Advances in Understanding the Evolution Mechanism of Micropore Defects in Metal Materials under External Loads

Abstract

Micropores are one of the critical factors affecting materials’ performance and service life. As the need for a deeper understanding of micropore evolution and damage mechanisms grows, assessing the mechanical properties of materials containing micropores and predicting the lifespan of related metal structural components becomes increasingly complex. This paper focuses on the evolution process, regularities, and research methods of micropores in metal materials. Based on recent research and practical applications, the key stages of micropore evolution are discussed, encompassing nucleation, growth, coalescence, collapse, interaction, and the influence of other microstructures.
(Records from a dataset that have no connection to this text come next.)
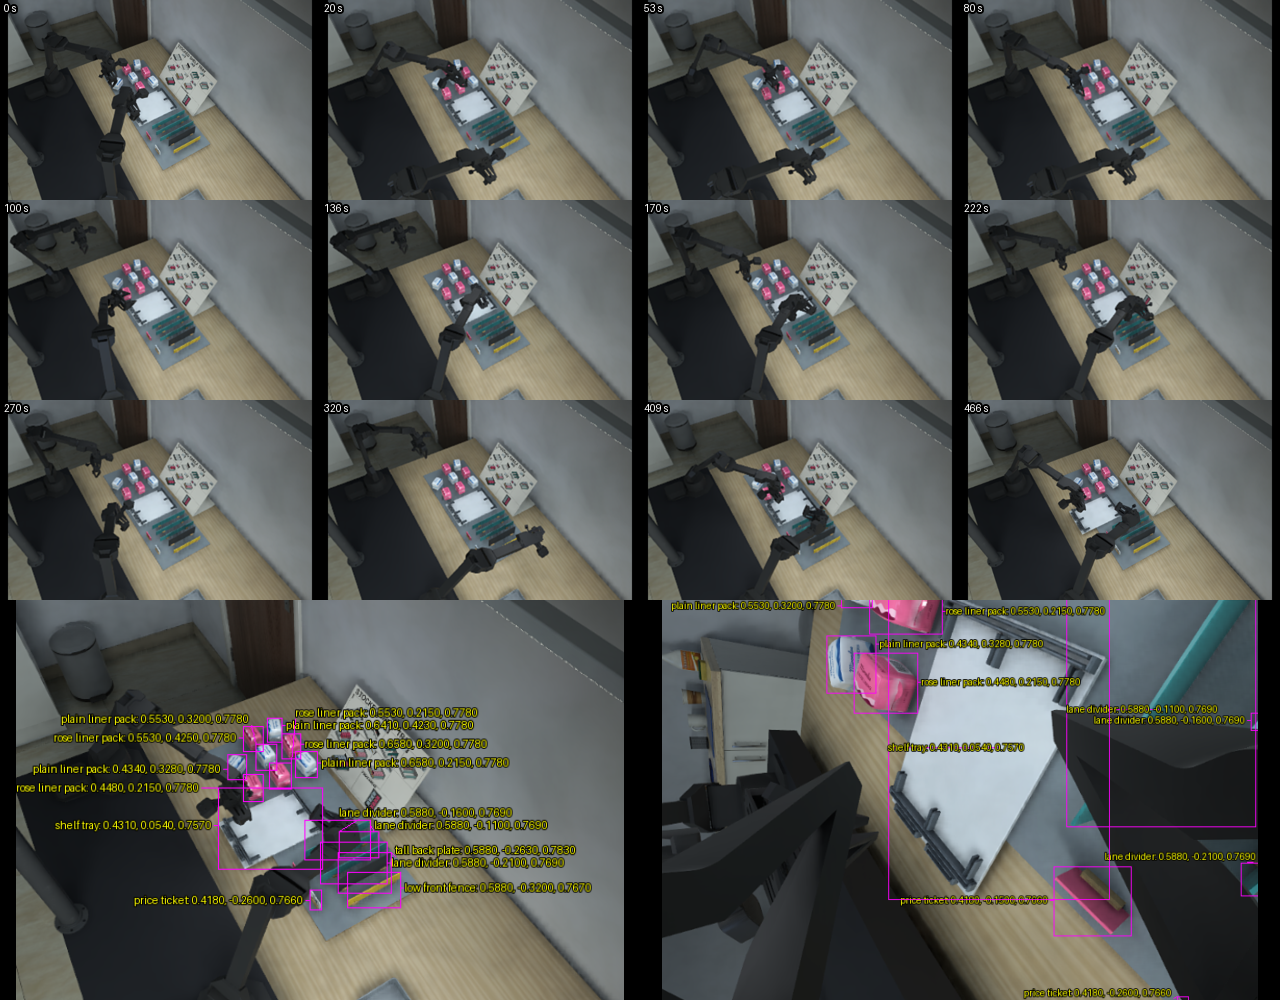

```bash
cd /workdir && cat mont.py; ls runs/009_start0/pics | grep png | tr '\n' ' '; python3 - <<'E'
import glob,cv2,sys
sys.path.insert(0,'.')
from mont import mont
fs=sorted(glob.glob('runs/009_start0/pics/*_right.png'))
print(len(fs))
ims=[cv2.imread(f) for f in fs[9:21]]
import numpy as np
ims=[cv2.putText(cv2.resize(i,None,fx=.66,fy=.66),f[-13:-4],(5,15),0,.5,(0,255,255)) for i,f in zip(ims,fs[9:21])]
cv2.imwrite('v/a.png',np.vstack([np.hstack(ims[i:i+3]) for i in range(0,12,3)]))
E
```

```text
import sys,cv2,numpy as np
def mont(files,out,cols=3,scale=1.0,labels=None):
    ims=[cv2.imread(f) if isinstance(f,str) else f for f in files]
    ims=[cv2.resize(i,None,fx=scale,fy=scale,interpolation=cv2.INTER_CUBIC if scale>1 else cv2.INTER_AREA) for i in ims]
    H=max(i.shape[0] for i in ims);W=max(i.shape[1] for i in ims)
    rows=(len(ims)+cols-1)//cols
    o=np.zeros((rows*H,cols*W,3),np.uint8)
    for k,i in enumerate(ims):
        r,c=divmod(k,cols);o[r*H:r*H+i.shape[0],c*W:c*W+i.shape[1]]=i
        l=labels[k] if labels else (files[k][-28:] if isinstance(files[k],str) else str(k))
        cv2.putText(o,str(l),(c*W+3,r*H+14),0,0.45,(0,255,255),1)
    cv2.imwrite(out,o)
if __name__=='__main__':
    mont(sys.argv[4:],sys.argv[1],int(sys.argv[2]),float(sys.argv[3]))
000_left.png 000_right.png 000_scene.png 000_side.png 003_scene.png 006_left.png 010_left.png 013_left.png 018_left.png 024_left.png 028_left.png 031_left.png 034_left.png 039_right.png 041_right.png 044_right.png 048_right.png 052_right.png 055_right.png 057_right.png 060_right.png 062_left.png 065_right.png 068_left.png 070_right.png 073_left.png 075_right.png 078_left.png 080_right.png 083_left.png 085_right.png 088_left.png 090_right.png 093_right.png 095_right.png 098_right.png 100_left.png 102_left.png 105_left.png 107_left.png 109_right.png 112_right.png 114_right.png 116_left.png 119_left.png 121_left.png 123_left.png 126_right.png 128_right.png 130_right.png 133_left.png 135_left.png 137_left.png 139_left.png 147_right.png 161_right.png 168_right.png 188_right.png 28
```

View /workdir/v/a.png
Firstly, the advantages and limitations of commonly used characterization methods such as scanning electron microscopy, transmission electron microscopy, and X-ray computed tomography are introduced in the study of micropore evolution. Subsequently, critical theoretical models for micropore evolution, such as the Gurson model and its extensions, are summarized. By using a multiscale approach combining the crystal plasticity finite element method, dislocation dynamics, and molecular dynamics, the factors influencing the micropore evolution, such as external stress conditions, internal microstructures, and micropore characteristics, are specifically elaborated, and the basic physical mechanisms of micropore evolution are analyzed. Finally, a comprehensive review and summary of current research trends and key findings are provided, and a forward-looking perspective on future research directions is presented.